I am now older than both of my parents when they made their move from the East to the West
[Read part 1 of this series here]
I recognise that I, like many others, have or will at some point, move away from home. That is the point right? To create independent lives born from the lessons of our parents. But, in understanding the depth of character embedded in the history of my parents and their migration stories, I have to challenge myself and ask, even if I do move away from home, will I really understand what it is like to truly leave home?
My first home was the quaint Northern-Irish town of Craigavon. A small town of brick and mortar which along with a few other neighbouring towns, became home to a community of Vietnamese refugees who had been granted asylum in the wake of the Vietnam war.
My mom at 16 years old would find herself in this unfamiliar territory having spent the majority of her childhood in Song Mao, Vietnam.
I wouldn’t blame you if you hadn’t heard of Song Mao, I hadn’t either.
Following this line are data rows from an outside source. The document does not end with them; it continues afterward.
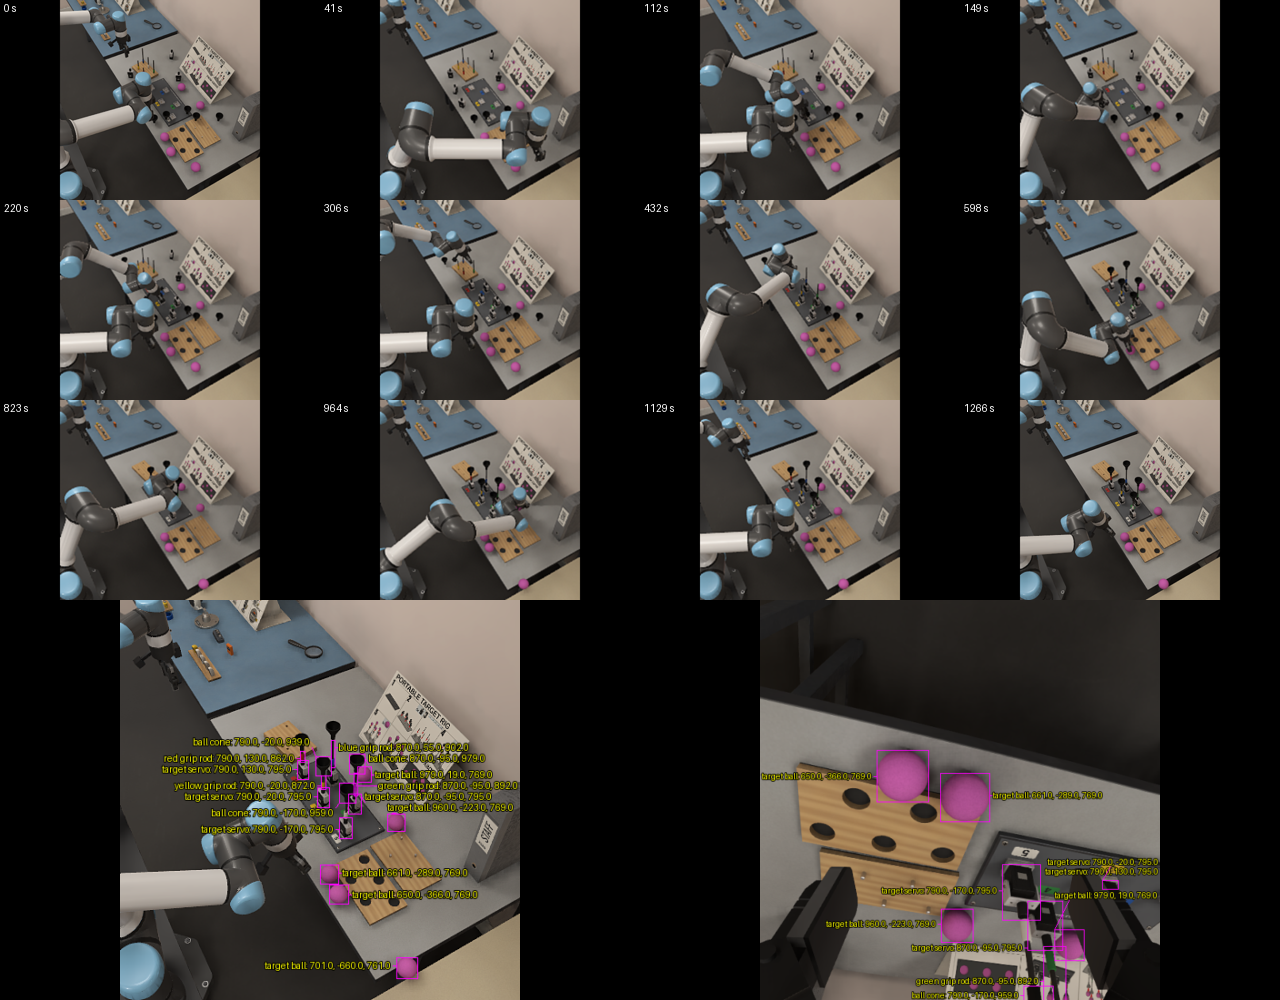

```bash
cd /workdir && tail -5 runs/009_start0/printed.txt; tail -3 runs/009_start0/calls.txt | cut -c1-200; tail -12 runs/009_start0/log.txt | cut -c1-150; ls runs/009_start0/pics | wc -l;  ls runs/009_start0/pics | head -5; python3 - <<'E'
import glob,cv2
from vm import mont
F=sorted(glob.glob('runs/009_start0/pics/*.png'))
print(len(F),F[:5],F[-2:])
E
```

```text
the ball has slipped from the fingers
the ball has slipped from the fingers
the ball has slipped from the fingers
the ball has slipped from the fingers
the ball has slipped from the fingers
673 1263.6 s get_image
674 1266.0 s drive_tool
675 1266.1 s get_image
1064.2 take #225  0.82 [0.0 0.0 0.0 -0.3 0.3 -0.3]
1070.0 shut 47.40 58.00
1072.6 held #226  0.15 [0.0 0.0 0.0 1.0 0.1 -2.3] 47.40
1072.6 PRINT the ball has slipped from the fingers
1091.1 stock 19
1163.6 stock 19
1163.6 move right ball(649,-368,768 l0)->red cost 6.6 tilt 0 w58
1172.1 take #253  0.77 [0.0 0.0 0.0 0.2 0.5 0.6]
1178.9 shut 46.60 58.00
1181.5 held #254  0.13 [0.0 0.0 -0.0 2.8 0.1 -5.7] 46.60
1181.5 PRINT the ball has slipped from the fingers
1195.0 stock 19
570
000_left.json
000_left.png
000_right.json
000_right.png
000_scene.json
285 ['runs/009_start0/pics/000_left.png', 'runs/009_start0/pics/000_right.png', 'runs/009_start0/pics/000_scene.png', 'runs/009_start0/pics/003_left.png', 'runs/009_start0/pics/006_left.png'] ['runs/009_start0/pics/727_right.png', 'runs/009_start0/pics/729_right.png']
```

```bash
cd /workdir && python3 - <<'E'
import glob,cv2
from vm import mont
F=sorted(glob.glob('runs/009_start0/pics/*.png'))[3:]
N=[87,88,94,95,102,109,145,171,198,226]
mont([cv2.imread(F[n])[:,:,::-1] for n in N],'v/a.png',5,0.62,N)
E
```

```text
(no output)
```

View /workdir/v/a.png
When thinking of Song Mao, I imagine a typical rural village. My mind paints a scene of a thinly paved road sweeping between a chorus of rickety stores lining either side. A rice paddy worker silhouetted against a setting sun off into the distance. I see older Vietnamese grandmothers returning home from a day at the market, weaving through a sea of people on their bikes with all the grace and ease of Olympic cyclists. I imagine a playful din of chatter coming from a slow-moving crowd, a sustained rhythm of honks and beeps emanating from the passing road traffic, smells from grilled meat soaked in lime and chilli, and I realise I’ve likely painted an image familiar of any south-east Asian village, but one far-flung from the concrete and industry of the western world.
Google maps isn’t the best tool to help place Song Mao, but my mom says my mind’s eye is painting an accurate picture of it. Song Mao is a small but peculiar rural village east of Saigon. Peculiar in the sense that Song Mao, whilst similar to many other Vietnamese villages, is home to a community of ethnically Chinese people to which my mom was a part of. She recounts that she only spoke Cantonese growing up and had little to no exposure of the wider Vietnamese area let alone the language spoken by the majority of her countrymen and women. A Chinese migrant in her country of birth, with little formal education and even less money.
She tells me a story about her childhood which not only encapsulates the economic poverty of the time but also speaks to a deeper understanding of what it means to leave home.
When she was younger, my mom was sent to live with family friends in another village as her parents (my grandparents) struggled to feed her. These family friends, obvious strangers to my mom, took her in but they contended with their own economic issues and had my mom work in their crop fields to contribute to her living there, labouring away as she was bullied by their older sons.
She remembers an instance of the sons, lumbered with the responsibility of watching over this measly child, leaving her in the crop fields as they left to go home. In the dark of night, my mom was forced to find her own way back home, a story she recalls with humour and an air of aloofness, but one that strikes deep at my heart to hear.
But she goes on. She tells me that her father, my grandfather, would visit her, taking a long bus ride which separated the two villages. He would leave early in the morning to visit my mom, spend time with her and his friends, and leave in the evening to catch the same bus back. My mom recalls that there was no actual schedule for this bus, her dad would trek back to the bus station and likely wait hours to see if the bus would come. If it didn’t, he would head back to the friend’s house and try again the next day. During one visit, the bus didn’t come for a few days. Great for my mom as she got to spend more time with her dad and lament him with her desire to return home.
The next day, my mom, teary-eyed, begged her dad to let her at least accompany him to the bus station to say goodbye. They would silently walk together to the station and wait for the bus, thinking they would be saying goodbye to each other for a while.
The bus would actually come this time. Almost serendipitously. She can’t remember the conversation which ensued but as the bus doors opened, my grandfather would take my mom back with him, paving her way back home only for her to wind up in a random town in Northern Ireland.
It’s difficult to empathise with a story like this as a first-generation migrant who has lived in relative comfort. Like many migrant parents who ascribe to the adage of working hard to give their kids the life they didn’t have, I could never truly appreciate the complexities of migration and the jarring experience of finding yourself in a world drastically different from one that you know. My mom was 16 when she left her country of birth, and younger when she had to leave her family, even if temporarily.
I look at my mom now, powerful and independent, shaped by her experience not just as a refugee, but as a child who pierced a cultural veil to carve out a new home in a new world.
I appreciate that my mom’s story isn’t unique by any margin. I’m sure any migrant or refugee of any background reading this can find a strand of relativeness. There is a unique strength owed to the refugee community in overcoming past and present barriers. I look at my own experience and contrast this with where my mom was, and what she came to be, and it’s a strange and humbling feeling when confronted by our own privilege.
I am not just the child of a refugee. I am the ungrateful child of parents who had surmounted the greatest odds.